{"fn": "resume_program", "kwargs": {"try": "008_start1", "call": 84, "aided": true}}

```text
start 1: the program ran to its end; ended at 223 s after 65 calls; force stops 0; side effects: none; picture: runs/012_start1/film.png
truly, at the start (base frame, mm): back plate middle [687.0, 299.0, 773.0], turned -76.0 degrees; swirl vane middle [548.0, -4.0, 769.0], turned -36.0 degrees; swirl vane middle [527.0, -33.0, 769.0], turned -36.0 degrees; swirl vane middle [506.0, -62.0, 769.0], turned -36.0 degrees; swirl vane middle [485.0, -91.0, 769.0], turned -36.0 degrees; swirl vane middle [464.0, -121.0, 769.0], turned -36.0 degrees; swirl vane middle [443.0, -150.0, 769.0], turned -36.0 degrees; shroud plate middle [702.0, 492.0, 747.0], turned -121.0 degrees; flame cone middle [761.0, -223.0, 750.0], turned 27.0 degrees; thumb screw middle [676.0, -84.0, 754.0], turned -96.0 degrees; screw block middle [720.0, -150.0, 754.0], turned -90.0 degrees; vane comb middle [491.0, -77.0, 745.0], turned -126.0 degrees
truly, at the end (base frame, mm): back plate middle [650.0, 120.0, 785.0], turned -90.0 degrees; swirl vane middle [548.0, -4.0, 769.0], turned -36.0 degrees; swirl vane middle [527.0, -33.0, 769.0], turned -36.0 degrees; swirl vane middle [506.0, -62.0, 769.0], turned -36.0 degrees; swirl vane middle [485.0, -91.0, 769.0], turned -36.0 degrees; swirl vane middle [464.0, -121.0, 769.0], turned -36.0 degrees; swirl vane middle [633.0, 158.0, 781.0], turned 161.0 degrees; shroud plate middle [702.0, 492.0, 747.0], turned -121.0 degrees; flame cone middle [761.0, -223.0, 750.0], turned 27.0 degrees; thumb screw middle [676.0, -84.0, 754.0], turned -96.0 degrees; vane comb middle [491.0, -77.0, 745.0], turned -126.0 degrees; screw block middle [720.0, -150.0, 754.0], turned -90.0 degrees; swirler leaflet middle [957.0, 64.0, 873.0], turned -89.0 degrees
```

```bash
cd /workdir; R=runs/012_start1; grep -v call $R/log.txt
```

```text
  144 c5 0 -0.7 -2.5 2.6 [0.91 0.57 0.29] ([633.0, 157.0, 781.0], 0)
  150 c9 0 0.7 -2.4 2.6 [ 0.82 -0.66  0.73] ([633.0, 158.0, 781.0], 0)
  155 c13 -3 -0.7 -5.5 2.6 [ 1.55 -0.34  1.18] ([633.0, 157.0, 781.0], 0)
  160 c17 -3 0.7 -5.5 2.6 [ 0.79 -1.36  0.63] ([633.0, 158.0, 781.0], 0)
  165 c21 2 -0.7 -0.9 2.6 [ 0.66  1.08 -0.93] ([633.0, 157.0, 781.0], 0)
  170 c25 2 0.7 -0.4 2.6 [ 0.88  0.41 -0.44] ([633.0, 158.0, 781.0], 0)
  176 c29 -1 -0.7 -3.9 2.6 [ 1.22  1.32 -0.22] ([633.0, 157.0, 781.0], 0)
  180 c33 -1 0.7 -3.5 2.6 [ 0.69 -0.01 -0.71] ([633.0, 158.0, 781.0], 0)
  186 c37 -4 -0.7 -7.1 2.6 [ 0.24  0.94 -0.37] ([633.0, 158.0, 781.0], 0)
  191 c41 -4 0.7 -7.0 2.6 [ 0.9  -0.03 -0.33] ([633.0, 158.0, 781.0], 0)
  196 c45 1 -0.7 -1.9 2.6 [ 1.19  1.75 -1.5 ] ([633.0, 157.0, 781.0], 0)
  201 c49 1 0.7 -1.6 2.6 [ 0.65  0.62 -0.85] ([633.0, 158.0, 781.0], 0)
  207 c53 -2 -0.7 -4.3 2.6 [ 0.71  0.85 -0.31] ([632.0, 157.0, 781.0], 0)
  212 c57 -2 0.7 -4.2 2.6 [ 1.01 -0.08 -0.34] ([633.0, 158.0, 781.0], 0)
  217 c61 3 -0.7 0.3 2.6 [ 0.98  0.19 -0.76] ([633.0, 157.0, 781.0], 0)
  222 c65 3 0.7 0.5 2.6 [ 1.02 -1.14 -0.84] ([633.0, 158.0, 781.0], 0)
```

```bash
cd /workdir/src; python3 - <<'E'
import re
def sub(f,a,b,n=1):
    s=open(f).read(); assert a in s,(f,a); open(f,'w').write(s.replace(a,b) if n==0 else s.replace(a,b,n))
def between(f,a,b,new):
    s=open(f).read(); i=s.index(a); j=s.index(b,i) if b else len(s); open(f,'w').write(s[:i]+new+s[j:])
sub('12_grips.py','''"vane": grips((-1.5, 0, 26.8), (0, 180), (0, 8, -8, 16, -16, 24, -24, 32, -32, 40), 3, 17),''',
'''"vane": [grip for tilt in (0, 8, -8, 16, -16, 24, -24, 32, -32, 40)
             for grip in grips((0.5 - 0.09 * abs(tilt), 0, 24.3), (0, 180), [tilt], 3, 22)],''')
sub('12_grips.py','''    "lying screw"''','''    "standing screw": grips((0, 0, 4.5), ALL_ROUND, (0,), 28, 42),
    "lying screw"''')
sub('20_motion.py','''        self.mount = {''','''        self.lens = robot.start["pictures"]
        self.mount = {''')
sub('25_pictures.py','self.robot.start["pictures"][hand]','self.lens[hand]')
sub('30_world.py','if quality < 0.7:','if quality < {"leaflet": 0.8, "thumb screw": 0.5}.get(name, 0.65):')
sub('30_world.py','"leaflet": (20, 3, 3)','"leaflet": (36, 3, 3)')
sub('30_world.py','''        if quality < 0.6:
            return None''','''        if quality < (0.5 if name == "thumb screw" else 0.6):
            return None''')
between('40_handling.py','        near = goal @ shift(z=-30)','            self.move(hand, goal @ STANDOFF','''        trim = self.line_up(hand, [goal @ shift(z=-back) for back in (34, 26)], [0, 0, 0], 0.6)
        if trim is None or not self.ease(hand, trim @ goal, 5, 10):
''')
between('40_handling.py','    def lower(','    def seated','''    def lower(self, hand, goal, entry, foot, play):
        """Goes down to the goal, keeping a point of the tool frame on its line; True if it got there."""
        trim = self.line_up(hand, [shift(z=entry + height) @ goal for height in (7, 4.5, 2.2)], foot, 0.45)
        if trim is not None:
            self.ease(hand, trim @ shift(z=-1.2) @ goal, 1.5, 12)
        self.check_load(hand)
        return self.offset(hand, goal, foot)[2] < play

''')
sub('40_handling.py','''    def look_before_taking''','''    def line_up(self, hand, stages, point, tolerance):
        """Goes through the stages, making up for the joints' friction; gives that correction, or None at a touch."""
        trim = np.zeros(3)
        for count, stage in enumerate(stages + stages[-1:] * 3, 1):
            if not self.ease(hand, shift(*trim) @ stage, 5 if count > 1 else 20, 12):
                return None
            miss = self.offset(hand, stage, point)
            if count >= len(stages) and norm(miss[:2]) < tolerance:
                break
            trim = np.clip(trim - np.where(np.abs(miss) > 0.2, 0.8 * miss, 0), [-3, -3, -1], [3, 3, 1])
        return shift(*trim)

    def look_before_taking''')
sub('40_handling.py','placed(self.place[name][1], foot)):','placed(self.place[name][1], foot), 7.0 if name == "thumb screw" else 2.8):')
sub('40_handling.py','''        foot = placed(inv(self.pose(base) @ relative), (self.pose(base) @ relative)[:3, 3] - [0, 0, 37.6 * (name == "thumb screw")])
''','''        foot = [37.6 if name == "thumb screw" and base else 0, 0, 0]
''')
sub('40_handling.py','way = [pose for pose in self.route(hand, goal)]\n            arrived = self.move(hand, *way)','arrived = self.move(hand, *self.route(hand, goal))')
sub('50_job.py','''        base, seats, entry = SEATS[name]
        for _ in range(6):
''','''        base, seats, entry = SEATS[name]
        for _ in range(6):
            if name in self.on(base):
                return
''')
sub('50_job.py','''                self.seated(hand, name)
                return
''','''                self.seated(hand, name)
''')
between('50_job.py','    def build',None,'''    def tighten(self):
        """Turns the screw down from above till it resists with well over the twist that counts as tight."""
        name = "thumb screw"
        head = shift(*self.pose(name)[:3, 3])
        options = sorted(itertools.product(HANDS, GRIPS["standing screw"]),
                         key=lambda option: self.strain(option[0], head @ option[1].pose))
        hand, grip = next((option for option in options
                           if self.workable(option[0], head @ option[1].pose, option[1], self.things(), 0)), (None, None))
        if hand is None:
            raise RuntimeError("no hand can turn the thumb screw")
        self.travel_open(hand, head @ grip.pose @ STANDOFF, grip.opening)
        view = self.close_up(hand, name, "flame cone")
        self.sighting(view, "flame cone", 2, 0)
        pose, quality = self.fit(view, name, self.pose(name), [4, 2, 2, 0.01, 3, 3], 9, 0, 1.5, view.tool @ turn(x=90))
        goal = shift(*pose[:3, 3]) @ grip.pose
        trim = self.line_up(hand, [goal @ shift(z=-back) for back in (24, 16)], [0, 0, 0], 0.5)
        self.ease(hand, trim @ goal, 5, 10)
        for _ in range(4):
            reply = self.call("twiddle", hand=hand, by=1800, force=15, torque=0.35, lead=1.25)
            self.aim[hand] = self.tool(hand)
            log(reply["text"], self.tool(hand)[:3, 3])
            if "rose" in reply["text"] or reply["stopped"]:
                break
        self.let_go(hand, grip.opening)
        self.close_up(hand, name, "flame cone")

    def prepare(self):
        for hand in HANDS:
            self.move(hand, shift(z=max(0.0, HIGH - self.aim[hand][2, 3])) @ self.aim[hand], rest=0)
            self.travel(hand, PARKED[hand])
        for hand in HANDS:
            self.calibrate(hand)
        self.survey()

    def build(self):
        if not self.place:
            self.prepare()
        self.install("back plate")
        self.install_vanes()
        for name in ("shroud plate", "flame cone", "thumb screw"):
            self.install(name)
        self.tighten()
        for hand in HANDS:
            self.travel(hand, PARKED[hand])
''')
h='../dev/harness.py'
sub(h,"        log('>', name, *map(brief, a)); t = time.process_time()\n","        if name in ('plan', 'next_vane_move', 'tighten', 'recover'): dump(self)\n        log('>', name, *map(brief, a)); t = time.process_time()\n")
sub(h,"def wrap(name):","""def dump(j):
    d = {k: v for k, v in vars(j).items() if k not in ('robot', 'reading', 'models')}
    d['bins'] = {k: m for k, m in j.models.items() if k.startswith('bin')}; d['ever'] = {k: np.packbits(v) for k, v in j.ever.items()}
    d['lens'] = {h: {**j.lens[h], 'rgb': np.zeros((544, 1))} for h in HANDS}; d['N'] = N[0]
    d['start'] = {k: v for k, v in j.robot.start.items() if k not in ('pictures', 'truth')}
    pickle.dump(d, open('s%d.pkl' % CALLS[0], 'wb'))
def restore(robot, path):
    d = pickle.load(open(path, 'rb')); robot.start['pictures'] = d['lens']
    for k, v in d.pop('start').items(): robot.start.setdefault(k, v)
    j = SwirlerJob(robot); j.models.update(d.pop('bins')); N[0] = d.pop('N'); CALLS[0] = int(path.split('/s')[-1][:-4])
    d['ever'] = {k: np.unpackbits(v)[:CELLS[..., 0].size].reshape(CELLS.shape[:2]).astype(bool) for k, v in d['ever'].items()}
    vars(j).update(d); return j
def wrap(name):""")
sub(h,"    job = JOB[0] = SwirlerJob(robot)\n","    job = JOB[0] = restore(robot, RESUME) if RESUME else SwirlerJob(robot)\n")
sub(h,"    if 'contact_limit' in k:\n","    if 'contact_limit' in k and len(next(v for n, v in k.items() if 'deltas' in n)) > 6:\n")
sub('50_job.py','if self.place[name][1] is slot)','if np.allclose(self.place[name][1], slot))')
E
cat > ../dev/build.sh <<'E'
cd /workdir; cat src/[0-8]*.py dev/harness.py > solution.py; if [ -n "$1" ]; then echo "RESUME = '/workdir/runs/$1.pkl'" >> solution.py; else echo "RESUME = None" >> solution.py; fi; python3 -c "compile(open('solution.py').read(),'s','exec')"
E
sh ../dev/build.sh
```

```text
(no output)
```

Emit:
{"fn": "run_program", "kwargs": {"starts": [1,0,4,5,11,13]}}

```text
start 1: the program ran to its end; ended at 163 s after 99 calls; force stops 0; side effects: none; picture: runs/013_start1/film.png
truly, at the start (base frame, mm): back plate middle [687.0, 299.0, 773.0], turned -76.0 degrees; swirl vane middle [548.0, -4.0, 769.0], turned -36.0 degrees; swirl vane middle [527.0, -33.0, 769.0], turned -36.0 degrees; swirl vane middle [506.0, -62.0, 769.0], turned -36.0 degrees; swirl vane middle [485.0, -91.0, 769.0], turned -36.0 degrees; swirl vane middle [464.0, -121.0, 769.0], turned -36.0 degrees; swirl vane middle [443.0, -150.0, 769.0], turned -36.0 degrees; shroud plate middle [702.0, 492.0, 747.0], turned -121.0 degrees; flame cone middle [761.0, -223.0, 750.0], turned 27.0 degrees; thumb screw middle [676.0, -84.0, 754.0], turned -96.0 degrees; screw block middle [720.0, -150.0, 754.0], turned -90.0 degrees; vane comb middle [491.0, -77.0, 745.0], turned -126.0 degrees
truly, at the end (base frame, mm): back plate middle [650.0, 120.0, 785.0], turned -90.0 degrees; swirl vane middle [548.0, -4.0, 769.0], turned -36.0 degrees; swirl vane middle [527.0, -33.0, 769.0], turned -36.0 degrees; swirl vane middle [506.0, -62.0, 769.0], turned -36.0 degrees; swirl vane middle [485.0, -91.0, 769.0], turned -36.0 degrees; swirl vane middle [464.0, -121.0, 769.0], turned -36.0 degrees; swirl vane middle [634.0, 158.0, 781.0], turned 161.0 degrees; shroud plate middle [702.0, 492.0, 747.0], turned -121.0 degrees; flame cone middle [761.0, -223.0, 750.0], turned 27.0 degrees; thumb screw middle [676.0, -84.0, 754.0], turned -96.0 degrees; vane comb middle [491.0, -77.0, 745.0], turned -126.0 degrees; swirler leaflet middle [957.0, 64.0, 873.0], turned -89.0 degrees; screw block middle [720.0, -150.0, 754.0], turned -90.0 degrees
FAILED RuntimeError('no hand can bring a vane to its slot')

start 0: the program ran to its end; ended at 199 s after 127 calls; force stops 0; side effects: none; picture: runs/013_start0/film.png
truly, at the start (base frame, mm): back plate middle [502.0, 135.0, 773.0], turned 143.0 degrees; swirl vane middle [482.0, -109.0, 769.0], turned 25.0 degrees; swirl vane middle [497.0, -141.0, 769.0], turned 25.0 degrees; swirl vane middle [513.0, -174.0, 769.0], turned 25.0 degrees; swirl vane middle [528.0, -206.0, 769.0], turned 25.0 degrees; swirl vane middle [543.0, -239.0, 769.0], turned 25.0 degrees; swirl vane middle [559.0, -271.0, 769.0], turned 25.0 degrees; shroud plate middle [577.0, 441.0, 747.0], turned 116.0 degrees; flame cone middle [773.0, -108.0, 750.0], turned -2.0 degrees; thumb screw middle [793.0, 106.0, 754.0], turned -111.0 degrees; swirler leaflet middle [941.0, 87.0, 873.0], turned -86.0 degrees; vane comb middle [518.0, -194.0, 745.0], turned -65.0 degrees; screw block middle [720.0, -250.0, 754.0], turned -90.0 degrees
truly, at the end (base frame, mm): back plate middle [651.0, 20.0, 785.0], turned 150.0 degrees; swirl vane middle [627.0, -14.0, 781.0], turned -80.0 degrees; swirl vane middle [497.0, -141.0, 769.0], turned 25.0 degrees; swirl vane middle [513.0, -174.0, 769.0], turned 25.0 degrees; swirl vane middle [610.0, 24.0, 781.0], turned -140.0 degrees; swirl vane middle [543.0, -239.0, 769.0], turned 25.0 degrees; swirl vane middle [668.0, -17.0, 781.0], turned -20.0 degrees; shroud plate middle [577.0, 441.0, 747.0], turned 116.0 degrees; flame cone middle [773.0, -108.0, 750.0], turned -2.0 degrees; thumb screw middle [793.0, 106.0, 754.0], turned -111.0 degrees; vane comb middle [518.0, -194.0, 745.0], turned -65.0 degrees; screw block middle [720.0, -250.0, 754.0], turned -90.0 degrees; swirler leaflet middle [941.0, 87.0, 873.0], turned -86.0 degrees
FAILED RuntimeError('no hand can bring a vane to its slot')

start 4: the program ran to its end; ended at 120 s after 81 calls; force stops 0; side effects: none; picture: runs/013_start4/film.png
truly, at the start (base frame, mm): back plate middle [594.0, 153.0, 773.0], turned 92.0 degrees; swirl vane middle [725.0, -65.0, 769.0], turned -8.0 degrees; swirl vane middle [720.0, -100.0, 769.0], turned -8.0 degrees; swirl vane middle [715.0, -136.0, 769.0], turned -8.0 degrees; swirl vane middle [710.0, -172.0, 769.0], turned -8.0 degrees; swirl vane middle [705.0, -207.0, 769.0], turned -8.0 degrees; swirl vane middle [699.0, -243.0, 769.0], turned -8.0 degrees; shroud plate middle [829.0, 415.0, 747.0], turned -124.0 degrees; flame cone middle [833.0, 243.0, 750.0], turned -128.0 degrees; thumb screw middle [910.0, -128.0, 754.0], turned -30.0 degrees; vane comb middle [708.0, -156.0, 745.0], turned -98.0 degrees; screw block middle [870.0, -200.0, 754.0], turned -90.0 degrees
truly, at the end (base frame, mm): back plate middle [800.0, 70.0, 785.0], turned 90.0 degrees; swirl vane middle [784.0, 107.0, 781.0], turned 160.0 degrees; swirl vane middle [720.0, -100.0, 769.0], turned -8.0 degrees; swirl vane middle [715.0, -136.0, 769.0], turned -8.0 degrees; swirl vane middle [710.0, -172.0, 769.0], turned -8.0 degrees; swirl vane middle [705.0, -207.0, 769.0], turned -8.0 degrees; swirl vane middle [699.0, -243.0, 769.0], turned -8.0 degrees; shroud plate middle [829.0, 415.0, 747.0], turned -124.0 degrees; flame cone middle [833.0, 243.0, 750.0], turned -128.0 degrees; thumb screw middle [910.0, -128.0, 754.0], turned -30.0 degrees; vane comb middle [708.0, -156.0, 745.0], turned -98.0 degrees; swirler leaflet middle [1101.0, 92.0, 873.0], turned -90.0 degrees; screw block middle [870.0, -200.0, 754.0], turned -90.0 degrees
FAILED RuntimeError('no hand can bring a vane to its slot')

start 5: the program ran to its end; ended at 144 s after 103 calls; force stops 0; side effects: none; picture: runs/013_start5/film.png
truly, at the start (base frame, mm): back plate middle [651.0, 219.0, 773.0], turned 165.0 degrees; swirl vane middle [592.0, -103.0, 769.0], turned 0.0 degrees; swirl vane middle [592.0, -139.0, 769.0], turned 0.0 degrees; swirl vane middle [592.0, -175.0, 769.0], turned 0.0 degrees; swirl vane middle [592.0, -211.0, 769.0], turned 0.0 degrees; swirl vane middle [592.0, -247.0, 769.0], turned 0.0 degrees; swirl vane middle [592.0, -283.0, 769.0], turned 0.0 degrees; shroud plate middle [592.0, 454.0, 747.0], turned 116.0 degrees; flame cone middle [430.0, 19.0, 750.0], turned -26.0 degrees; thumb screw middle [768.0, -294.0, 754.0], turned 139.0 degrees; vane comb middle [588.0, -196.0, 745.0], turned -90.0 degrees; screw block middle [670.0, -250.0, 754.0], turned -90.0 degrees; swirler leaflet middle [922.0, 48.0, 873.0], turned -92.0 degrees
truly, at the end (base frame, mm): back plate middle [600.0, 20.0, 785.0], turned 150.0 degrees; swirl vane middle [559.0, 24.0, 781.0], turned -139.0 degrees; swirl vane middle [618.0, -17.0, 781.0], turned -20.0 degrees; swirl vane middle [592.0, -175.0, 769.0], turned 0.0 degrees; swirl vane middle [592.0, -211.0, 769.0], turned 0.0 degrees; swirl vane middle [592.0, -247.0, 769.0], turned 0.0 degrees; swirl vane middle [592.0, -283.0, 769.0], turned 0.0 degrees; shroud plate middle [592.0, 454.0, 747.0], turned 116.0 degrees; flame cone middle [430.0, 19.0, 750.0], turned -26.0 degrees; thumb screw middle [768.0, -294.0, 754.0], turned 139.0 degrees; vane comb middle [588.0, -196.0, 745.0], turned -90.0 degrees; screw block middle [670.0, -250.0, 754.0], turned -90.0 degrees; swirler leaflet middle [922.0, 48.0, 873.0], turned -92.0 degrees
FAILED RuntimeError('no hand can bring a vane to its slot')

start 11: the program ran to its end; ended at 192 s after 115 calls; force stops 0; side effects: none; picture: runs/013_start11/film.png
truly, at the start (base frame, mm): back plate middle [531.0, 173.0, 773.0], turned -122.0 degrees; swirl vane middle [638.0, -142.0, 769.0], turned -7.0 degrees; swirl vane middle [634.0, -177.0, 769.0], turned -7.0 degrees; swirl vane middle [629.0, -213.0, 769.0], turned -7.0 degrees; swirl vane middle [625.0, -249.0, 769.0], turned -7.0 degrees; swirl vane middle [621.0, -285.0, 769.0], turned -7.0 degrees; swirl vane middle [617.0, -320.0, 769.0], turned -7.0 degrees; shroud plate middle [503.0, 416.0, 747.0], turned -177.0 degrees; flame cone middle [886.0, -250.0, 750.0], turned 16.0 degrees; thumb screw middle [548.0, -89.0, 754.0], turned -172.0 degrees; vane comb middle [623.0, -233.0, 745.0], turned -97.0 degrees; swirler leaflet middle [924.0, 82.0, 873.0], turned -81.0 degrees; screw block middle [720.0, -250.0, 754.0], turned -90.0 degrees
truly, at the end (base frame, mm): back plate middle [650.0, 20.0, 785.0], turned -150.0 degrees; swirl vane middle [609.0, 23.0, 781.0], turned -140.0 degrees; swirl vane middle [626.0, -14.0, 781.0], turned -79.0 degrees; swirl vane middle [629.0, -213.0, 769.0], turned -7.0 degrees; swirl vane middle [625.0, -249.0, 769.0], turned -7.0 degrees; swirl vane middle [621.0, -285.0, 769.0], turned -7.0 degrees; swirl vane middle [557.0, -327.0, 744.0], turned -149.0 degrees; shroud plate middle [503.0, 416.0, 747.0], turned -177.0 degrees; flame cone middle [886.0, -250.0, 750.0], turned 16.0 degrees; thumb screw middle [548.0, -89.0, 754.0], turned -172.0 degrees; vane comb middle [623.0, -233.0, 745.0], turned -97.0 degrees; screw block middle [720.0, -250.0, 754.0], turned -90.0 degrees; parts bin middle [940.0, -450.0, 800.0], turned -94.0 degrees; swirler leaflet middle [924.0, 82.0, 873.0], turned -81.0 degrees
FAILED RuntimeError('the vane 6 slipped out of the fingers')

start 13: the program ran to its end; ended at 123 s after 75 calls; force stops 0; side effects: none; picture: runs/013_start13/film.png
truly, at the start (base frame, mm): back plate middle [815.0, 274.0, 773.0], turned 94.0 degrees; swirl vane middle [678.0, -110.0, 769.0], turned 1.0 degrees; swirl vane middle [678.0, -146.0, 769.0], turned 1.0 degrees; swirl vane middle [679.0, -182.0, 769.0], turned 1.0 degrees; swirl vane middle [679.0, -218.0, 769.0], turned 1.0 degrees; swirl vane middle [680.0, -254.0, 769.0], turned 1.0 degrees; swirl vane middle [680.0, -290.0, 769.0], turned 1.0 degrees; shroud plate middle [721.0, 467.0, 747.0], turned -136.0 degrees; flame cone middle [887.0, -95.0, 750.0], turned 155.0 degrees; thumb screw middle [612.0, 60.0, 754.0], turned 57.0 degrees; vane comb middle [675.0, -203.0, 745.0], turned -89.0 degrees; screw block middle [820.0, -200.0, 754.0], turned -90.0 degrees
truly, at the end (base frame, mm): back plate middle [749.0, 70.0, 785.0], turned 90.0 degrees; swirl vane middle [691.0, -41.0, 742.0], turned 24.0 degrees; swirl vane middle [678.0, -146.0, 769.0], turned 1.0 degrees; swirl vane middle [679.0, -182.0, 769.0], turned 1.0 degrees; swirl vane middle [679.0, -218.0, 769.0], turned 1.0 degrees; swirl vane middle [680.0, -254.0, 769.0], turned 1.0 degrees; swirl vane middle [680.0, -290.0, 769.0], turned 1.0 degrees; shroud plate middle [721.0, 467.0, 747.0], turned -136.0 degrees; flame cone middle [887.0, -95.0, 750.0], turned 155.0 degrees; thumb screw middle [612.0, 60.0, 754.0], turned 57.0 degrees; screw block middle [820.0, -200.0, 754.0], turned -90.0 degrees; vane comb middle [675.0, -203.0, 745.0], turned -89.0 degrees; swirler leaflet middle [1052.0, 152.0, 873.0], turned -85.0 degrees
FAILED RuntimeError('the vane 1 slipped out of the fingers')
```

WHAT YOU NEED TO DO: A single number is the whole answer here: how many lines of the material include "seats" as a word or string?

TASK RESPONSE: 2